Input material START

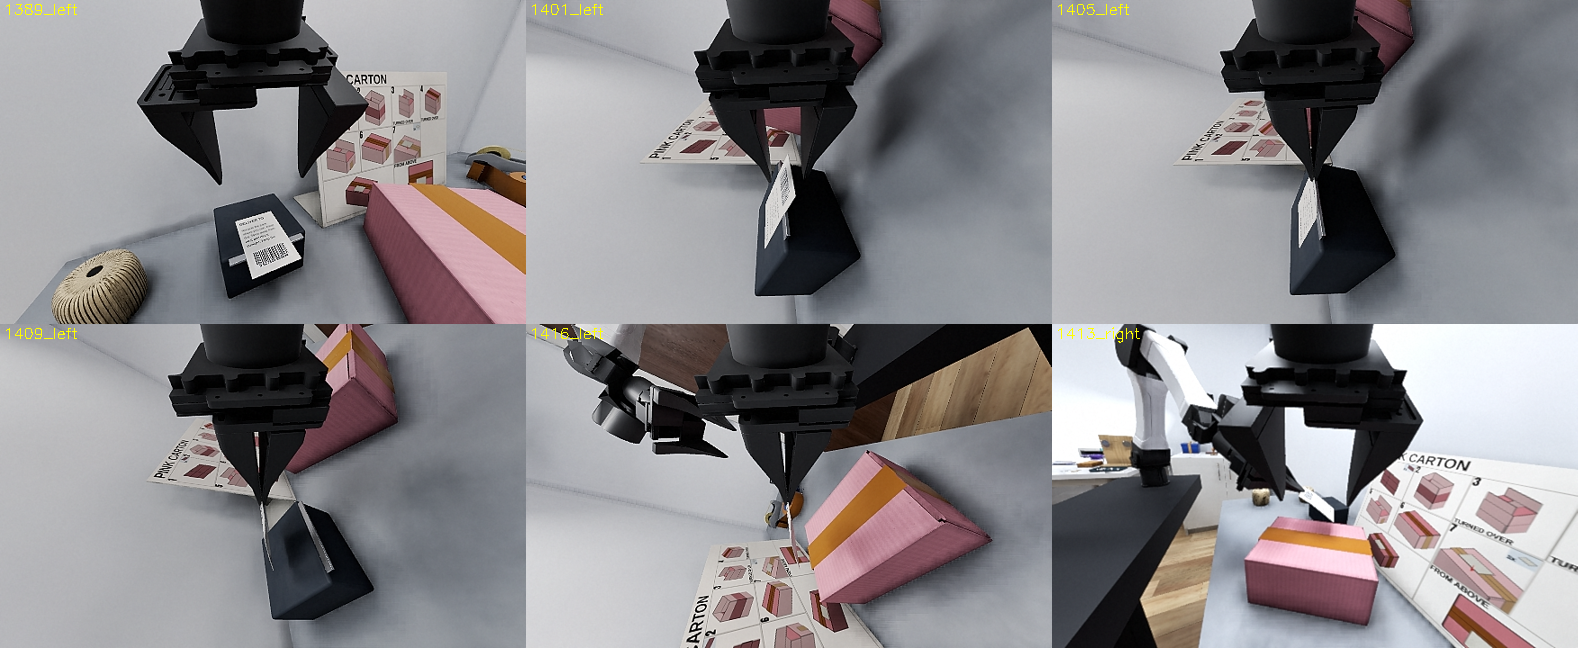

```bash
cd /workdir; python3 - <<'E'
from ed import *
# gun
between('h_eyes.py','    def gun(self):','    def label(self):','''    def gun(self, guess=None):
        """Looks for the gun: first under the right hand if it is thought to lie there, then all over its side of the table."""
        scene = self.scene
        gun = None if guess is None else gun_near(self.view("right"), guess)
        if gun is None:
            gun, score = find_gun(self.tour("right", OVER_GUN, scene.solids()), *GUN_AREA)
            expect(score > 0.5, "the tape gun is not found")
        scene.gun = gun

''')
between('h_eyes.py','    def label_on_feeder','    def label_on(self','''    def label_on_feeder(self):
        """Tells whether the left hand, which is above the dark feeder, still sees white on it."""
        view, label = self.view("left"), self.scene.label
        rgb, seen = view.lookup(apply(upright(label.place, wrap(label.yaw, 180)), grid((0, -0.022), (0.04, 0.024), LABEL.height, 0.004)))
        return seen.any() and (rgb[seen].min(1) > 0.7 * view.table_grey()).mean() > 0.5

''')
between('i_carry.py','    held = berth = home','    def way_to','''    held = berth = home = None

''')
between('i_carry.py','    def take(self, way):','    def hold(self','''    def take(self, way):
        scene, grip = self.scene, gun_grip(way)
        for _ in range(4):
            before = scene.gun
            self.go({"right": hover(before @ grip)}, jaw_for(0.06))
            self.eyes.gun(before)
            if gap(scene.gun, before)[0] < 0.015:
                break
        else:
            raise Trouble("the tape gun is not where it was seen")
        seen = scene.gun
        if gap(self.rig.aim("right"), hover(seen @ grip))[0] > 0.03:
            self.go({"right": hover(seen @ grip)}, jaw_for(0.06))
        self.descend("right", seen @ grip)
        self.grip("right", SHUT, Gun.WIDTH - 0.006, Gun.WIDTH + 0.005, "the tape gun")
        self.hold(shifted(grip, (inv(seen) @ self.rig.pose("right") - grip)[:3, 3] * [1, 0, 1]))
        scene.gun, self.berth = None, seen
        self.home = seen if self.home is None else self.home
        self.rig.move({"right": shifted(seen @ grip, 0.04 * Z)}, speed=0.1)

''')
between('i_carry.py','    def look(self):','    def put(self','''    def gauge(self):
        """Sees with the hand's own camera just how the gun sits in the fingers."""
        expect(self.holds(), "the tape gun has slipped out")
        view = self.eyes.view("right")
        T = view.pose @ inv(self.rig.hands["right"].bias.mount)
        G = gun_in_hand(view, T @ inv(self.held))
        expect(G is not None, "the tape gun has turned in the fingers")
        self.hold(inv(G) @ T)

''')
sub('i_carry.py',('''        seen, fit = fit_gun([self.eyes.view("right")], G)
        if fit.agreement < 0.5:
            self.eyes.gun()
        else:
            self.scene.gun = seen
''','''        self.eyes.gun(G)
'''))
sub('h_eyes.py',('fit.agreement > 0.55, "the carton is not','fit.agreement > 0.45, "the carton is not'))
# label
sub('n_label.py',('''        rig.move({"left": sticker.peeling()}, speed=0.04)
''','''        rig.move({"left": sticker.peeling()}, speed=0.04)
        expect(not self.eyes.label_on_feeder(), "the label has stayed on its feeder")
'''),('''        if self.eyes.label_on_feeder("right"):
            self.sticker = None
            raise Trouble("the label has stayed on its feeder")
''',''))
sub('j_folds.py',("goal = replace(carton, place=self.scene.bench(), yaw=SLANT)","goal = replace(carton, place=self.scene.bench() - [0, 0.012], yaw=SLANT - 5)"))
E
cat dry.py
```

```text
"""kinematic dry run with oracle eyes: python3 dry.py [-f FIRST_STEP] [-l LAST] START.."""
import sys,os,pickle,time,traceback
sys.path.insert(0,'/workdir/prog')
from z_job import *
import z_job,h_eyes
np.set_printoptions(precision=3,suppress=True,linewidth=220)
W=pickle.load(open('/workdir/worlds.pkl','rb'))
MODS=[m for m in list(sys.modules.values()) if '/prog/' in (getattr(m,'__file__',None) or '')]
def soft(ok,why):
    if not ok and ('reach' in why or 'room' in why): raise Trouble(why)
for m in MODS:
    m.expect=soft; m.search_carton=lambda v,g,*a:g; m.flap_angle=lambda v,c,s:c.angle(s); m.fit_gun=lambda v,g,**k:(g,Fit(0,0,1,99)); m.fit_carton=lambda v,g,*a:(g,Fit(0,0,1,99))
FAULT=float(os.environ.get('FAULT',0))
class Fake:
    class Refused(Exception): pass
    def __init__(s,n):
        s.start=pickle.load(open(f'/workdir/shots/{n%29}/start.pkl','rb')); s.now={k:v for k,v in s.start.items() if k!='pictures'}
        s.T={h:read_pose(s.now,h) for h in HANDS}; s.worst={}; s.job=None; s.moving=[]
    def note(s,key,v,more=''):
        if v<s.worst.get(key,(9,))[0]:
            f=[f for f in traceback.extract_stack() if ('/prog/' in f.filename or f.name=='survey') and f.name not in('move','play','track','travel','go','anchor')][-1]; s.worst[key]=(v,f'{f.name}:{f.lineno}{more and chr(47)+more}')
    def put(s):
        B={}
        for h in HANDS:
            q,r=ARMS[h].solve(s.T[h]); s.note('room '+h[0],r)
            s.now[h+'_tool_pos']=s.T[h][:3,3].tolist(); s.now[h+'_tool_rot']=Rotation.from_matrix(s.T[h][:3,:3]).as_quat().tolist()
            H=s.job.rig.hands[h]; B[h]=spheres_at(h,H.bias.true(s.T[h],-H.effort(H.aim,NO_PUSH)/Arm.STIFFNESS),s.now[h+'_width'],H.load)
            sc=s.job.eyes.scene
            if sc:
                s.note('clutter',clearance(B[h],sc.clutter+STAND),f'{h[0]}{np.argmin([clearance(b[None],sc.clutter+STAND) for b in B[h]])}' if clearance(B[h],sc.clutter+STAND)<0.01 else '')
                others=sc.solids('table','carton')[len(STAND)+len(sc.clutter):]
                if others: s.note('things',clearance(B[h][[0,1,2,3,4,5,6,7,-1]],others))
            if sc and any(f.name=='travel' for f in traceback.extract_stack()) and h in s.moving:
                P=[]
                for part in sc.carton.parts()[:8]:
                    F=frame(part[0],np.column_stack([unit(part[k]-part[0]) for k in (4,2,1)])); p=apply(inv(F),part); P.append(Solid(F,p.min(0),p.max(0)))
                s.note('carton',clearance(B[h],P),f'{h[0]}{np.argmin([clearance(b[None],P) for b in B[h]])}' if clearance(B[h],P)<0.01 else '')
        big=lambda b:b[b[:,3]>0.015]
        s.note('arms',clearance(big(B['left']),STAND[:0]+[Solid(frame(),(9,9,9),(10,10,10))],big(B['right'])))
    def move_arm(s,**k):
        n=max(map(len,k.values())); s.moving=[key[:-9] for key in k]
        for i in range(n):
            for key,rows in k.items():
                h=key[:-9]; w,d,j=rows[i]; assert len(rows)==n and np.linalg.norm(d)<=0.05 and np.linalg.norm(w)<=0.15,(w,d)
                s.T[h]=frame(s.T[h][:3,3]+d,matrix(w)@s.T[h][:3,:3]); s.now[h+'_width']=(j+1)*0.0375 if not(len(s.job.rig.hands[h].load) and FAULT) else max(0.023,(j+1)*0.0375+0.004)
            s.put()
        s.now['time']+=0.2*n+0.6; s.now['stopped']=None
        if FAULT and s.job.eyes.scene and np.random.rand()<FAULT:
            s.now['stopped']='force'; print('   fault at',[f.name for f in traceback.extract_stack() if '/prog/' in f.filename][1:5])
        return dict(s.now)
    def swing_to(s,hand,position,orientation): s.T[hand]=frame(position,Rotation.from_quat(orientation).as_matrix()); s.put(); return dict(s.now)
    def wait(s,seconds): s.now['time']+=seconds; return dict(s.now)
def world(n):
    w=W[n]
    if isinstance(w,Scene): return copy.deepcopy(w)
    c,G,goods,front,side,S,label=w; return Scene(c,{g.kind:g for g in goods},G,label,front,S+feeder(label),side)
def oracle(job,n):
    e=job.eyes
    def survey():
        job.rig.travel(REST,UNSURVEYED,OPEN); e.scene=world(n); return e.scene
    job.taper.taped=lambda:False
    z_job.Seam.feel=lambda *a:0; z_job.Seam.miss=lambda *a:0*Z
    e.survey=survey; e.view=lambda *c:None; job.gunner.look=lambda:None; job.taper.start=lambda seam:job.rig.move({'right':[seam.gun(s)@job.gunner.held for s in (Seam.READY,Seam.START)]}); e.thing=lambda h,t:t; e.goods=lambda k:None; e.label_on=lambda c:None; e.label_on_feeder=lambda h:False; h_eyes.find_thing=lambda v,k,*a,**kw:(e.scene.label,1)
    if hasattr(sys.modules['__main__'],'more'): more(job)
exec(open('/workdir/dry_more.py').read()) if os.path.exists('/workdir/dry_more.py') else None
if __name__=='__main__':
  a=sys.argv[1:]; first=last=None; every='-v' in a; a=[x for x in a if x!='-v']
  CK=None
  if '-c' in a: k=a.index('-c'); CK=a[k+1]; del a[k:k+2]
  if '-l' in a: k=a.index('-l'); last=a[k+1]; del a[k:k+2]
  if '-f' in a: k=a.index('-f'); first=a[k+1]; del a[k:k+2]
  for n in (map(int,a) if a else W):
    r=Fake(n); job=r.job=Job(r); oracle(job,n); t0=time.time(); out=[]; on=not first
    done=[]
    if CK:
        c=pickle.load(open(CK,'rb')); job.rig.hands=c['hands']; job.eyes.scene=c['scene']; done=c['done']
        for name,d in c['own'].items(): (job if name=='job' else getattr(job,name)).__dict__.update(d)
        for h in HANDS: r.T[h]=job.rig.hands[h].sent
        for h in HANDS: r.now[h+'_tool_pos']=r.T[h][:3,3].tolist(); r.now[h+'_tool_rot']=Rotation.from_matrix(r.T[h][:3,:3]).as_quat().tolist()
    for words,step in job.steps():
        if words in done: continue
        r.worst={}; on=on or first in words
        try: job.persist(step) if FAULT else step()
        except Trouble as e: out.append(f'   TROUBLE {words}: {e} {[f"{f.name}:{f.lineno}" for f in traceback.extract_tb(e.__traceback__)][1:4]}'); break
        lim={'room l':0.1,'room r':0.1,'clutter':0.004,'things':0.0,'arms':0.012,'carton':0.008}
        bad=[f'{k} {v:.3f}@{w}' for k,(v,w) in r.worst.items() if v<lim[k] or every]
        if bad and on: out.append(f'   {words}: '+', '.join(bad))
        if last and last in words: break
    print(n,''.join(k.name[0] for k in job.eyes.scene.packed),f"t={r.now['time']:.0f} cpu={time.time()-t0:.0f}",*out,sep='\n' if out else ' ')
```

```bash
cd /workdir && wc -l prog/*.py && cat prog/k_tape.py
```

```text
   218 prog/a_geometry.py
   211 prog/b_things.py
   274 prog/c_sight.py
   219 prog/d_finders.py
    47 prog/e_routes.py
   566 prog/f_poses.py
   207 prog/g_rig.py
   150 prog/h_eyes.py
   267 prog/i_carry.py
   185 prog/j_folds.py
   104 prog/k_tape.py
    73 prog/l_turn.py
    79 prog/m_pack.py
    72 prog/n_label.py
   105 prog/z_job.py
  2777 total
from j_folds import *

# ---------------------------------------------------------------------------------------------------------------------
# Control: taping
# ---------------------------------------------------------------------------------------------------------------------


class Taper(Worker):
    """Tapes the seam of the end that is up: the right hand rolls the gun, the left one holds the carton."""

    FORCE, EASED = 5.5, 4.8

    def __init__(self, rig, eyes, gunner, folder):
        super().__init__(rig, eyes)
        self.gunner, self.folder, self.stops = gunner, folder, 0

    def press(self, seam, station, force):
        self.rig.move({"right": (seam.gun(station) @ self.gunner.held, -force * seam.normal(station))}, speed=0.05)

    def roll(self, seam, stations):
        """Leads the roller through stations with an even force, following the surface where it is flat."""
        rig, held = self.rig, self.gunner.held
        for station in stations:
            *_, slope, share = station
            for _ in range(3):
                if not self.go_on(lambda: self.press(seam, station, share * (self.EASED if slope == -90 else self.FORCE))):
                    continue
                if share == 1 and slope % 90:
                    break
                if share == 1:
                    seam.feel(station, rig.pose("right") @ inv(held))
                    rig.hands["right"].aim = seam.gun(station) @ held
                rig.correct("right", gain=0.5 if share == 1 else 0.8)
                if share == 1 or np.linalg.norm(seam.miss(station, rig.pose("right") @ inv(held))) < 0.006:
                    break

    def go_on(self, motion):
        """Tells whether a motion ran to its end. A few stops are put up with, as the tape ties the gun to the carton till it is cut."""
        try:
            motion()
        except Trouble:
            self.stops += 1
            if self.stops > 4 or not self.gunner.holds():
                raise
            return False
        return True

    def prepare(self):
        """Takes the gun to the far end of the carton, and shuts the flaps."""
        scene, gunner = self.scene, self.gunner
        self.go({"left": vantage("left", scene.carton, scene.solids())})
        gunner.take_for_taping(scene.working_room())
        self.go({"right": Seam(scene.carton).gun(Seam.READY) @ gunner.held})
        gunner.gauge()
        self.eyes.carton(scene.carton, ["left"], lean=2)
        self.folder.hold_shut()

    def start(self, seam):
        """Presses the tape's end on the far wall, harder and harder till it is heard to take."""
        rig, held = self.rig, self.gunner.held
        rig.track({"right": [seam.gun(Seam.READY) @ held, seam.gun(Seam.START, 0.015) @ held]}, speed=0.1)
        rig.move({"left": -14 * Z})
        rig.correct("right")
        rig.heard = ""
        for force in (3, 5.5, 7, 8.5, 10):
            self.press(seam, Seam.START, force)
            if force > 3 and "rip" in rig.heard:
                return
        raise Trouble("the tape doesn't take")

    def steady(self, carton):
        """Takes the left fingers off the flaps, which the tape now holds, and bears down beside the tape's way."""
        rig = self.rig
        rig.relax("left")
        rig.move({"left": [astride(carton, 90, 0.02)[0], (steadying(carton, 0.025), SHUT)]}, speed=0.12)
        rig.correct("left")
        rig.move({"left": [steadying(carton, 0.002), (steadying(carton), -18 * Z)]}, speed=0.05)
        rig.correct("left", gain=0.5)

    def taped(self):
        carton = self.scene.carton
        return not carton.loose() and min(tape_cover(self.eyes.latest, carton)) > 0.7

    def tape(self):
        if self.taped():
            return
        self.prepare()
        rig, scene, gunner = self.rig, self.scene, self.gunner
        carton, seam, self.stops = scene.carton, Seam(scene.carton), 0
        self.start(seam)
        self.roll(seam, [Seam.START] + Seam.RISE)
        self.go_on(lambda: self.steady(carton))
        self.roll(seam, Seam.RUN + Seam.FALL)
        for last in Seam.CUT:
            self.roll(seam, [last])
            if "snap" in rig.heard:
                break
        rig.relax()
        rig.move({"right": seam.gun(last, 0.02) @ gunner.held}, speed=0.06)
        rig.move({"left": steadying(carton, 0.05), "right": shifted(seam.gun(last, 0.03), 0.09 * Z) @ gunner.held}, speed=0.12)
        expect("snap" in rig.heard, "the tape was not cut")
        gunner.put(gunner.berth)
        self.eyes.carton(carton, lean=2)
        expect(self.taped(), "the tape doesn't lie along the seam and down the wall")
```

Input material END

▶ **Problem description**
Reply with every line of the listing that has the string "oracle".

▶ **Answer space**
"""kinematic dry run with oracle eyes: python3 dry.py [-f FIRST_STEP] [-l LAST] START.."""
def oracle(job,n):
    r=Fake(n); job=r.job=Job(r); oracle(job,n); t0=time.time(); out=[]; on=not first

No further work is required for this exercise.